Data Analytics, Quantum Software Engineering (QSE), Quantum Computing, Software Lifecycle, Quantum Programming Languages, Quantum Error Correction, Quantum Security and Governance

Abstract

Quantum computing promises transformative computational capabilities; however, the absence of structured and standardized software engineering significantly limits its practical scalability. Quantum Software Engineering (QSE) remains fragmented, tool-centric, and largely experimental. This paper proposes a structured Quantum Software Engineering Lifecycle Framework that systematically integrates requirements engineering, hybrid design, quantum development, verification, deployment, and governance.

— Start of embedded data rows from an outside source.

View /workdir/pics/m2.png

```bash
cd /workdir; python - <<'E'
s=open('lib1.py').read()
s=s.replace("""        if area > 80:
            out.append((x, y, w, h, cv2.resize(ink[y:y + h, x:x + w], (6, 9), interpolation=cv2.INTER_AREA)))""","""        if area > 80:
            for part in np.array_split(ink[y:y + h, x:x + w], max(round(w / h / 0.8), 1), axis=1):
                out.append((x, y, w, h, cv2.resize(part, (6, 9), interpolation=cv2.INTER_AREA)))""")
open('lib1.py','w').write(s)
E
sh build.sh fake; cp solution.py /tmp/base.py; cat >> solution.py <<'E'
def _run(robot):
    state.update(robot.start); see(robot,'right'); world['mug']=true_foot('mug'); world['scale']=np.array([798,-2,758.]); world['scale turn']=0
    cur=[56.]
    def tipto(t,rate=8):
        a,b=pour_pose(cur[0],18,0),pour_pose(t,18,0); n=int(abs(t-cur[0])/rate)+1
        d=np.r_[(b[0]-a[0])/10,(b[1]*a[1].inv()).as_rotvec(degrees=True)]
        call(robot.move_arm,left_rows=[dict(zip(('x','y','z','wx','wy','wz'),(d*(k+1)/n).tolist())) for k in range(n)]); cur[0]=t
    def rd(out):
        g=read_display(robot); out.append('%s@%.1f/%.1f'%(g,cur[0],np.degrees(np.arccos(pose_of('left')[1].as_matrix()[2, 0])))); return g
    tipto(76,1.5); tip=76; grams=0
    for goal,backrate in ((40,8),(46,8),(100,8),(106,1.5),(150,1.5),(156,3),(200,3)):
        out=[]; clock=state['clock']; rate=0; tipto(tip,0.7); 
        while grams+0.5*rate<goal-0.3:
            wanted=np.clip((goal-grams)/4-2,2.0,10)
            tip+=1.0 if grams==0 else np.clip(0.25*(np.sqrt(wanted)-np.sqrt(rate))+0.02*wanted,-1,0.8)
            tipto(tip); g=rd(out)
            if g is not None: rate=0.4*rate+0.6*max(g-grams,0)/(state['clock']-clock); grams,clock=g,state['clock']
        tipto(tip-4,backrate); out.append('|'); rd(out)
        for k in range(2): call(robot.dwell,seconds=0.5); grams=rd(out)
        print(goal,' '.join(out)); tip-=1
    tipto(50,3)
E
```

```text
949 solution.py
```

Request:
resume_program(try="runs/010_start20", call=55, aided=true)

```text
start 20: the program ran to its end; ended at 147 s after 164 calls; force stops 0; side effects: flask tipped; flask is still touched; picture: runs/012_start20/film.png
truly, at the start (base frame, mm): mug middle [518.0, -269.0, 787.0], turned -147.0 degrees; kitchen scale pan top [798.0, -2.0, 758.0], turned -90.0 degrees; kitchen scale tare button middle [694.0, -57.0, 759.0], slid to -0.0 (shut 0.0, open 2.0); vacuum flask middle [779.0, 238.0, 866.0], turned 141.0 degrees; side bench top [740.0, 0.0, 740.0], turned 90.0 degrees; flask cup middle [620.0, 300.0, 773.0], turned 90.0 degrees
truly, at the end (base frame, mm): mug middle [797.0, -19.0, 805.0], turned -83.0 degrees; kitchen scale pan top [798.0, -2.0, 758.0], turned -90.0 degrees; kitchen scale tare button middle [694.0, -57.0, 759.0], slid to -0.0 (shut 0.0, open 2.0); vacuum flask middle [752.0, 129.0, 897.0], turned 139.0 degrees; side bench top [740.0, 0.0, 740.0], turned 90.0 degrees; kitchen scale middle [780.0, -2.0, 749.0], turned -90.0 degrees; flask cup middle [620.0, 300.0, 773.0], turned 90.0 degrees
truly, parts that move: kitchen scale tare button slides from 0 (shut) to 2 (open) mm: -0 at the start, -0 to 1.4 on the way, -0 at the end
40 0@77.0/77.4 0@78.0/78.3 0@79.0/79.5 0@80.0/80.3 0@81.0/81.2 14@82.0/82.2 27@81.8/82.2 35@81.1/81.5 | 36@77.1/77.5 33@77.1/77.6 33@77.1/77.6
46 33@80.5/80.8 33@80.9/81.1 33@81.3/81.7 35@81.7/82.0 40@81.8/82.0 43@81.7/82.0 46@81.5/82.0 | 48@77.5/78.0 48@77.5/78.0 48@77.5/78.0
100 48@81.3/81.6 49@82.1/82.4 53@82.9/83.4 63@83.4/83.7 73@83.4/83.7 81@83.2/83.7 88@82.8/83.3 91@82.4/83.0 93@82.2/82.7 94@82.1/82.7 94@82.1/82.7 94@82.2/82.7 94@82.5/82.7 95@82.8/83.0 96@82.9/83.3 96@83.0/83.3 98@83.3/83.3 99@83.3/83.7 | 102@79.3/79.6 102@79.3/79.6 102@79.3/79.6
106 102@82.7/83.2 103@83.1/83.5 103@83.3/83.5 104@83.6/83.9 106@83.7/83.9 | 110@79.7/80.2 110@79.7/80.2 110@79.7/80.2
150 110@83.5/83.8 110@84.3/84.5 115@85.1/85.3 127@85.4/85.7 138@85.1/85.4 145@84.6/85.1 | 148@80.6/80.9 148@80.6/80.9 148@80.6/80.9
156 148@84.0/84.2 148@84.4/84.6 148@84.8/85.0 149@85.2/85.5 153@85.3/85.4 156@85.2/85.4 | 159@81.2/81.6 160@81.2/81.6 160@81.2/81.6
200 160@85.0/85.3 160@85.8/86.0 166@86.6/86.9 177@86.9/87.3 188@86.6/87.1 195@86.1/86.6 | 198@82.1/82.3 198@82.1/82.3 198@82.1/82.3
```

To validate the proposed lifecycle, a two-stage evaluation was conducted. First, a Delphi-based expert validation involving 15 domain experts assessed clarity, feasibility, scalability, and hybrid applicability. Second, a simulation-based comparative analysis using Qiskit and PennyLane evaluated the lifecycle against ad-hoc development workflows across variational and search-based quantum algorithms. Results demonstrate a 24% reduction in development time, 15–18% improvement in execution fidelity, and significant gains in modularity, reusability, and tool interoperability. These findings confirm that adopting a structured lifecycle enables more reliable, scalable, and sustainable quantum software development, positioning QSE as a mature engineering discipline rather than purely experimental practice.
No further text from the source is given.